B. cereus AlkD and Streptomyces sp. TP-A0356 YtkR2 were purified as previously described43,63. The gene encoding Streptomyces zelensis C10R5 (GenBank accession KY379149) was synthesized by Genscript and ligated into a modified pET27 expression vector encoding a Rhinovirus 3C-cleavable hexahistidine-SUMO fusion tag. Overexpression of C10R5 was performed in E. coli BL21(DE3) cells grown in Luria Bertani (LB) medium supplemented with 30 mg/L kanamycin. Upon reaching mid-log phase, cultures were cooled from 37 °C to 18 °C, and isopropyl β-d-1-thiogalactopyranoside (IPTG) and glucose were added to final concentrations of 0.5 mM and 0.4 g/L, respectively, to initiate slow protein production. After overnight incubation at 18 °C, cells were collected by centrifugation, resuspended in lysis buffer [50 mM sodium phosphate pH 6.8, 250 mM NaCl, 5% (v/v) glycerol, and 5% (w/v) mannitol], and lysed by passage through an Avestin Emulsifier C3 homogenizer operating at ∼15,000 psi. Lysate was cleared by centrifugation and then injected onto a Ni-NTA column.

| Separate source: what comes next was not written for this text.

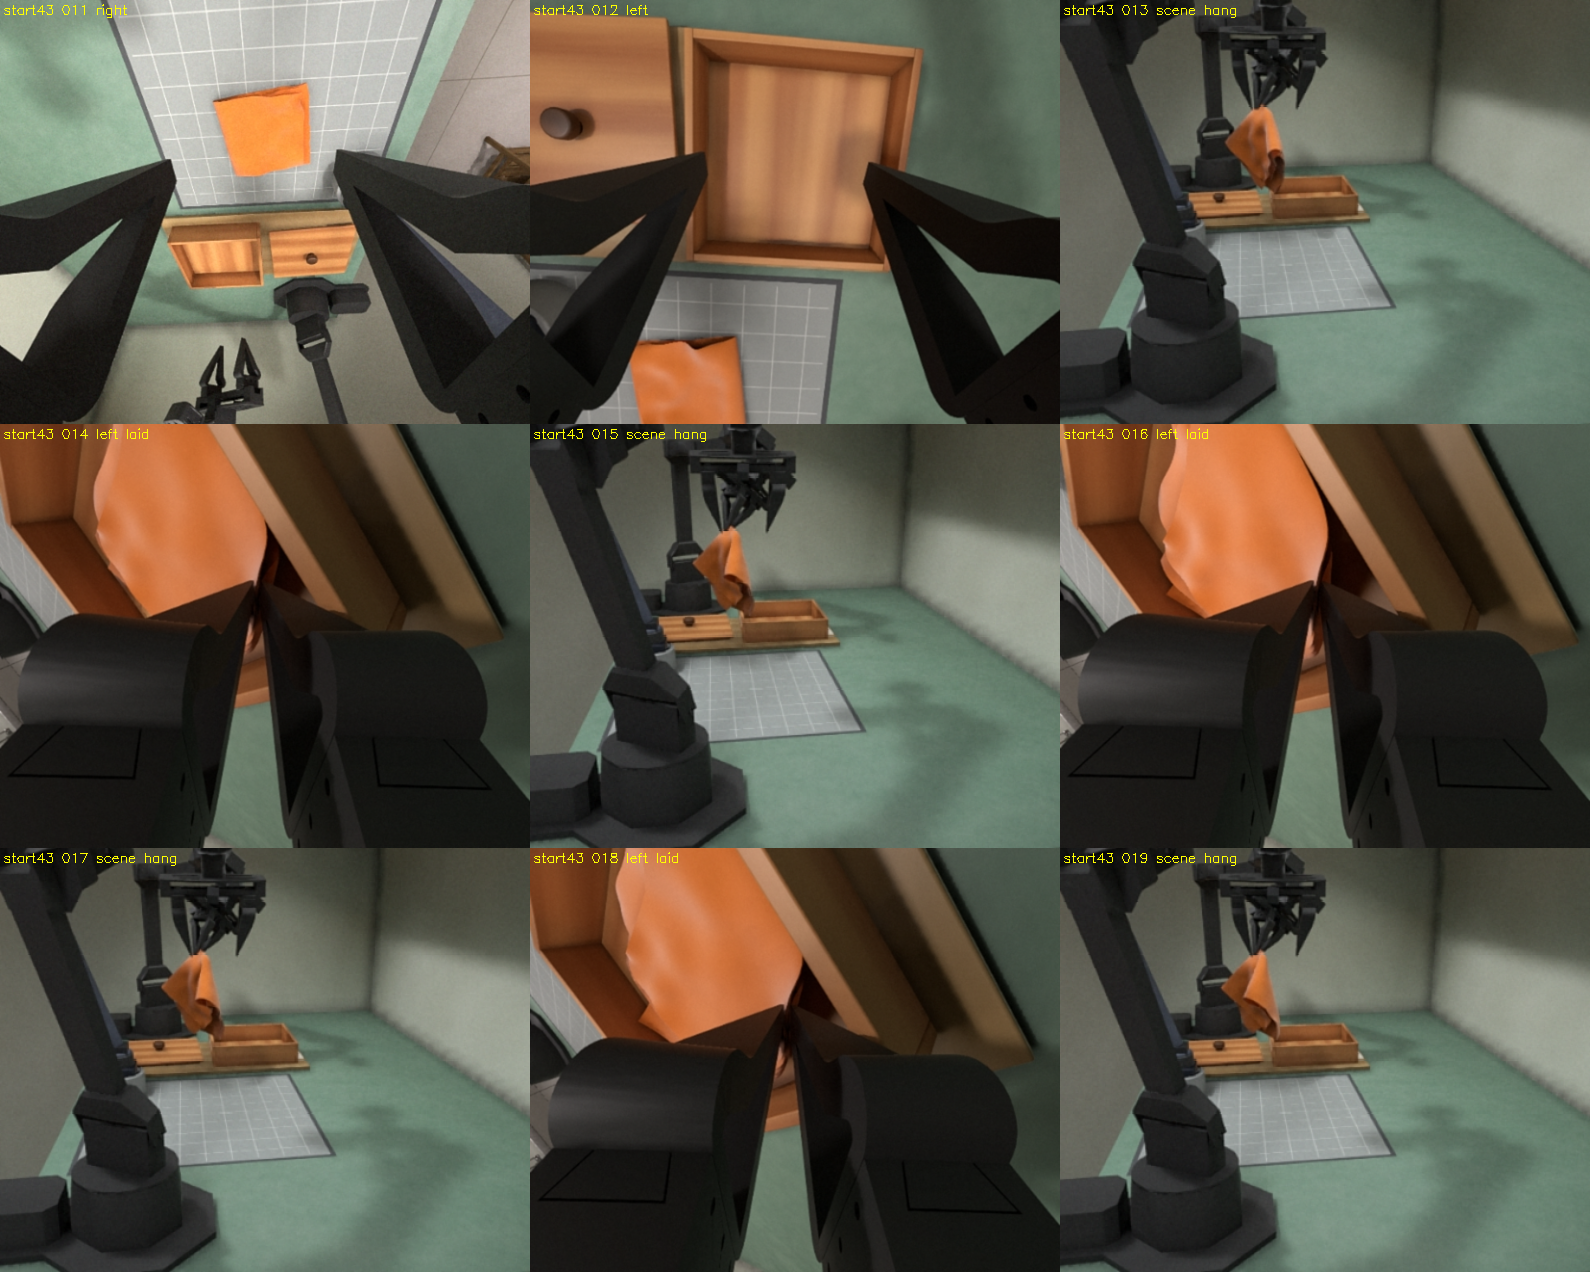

The column was washed with lysis buffer supplemented with 40 mM imidazole and the protein was then eluted using the same buffer but containing 300 mM imidazole. Fractions were pooled and the hexahistidine-SUMO tag was removed by overnight cleavage at 4 °C. C10R5 was diluted three-fold in buffer H [25 mM sodium phosphate pH 6.8, 10% (v/v) glycerol, and 1 mM dithiothreitol (DTT)] before being applied to a heparin Sepharose column equilibrated in buffer H supplemented with 100 mM NaCl. The protein was eluted by linearly increasing the concentration of NaCl to 1 M. Pooled fractions were reapplied to the Ni-NTA column and C10R5 was eluted by washing the column with lysis buffer containing 50 mM imidazole. The protein was concentrated by diafiltration, injected onto a Superdex 200 column equilibrated in buffer S [20 mM MOPS pH 6.8, 300 mM NaCl, and 5% (v/v) glycerol], and eluted in the same buffer. Fractions containing C10R5 were pooled and concentrated by diafiltration. Aliquots were frozen in liquid nitrogen and stored at −80 °C. C10R5 mutants were generated using the Q5 site-directed mutagenesis kit (New England Biolabs) and purified in the same manner as the wild-type protein. E. coli EndoIV was purchased from New England Biolabs.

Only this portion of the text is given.